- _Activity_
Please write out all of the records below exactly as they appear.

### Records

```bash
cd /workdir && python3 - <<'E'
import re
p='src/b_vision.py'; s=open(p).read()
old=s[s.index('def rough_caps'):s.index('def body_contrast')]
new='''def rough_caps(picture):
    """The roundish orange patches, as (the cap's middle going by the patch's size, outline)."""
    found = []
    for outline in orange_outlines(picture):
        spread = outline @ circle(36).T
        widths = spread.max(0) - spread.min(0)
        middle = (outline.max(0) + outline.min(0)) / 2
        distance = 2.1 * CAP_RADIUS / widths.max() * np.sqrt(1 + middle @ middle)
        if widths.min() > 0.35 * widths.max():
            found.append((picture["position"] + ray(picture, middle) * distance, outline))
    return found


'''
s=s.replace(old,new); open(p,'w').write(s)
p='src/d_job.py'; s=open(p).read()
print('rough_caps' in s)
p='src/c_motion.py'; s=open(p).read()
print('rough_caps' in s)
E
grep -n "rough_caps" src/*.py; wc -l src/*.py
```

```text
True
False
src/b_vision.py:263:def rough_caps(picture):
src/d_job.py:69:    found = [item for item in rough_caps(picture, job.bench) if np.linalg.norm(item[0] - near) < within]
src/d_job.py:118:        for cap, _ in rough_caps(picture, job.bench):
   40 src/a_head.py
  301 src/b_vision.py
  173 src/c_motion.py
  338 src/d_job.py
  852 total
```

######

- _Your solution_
```bash
cd /workdir && python3 - <<'E'
import re
p='src/b_vision.py'; s=open(p).read()
old=s[s.index('def rough_caps'):s.index('def body_contrast')]
new='''def rough_caps(picture):
    """The roundish orange patches, as (the cap's middle going by the patch's size, outline)."""
    found = []
    for outline in orange_outlines(picture):
        spread = outline @ circle(36).T
        widths = spread.max(0) - spread.min(0)
        middle = (outline.max(0) + outline.min(0)) / 2
        distance = 2.1 * CAP_RADIUS / widths.max() * np.sqrt(1 + middle @ middle)
        if widths.min() > 0.35 * widths.max():
            found.append((picture["position"] + ray(picture, middle) * distance, outline))
    return found


'''
s=s.replace(old,new); open(p,'w').write(s)
p='src/d_job.py'; s=open(p).read()
print('rough_caps' in s)
p='src/c_motion.py'; s=open(p).read()
print('rough_caps' in s)
E
grep -n "rough_caps" src/*.py; wc -l src/*.py
```

```text
True
False
src/b_vision.py:263:def rough_caps(picture):
src/d_job.py:69:    found = [item for item in rough_caps(picture, job.bench) if np.linalg.norm(item[0] - near) < within]
src/d_job.py:118:        for cap, _ in rough_caps(picture, job.bench):
   40 src/a_head.py
  301 src/b_vision.py
  173 src/c_motion.py
  338 src/d_job.py
  852 total
```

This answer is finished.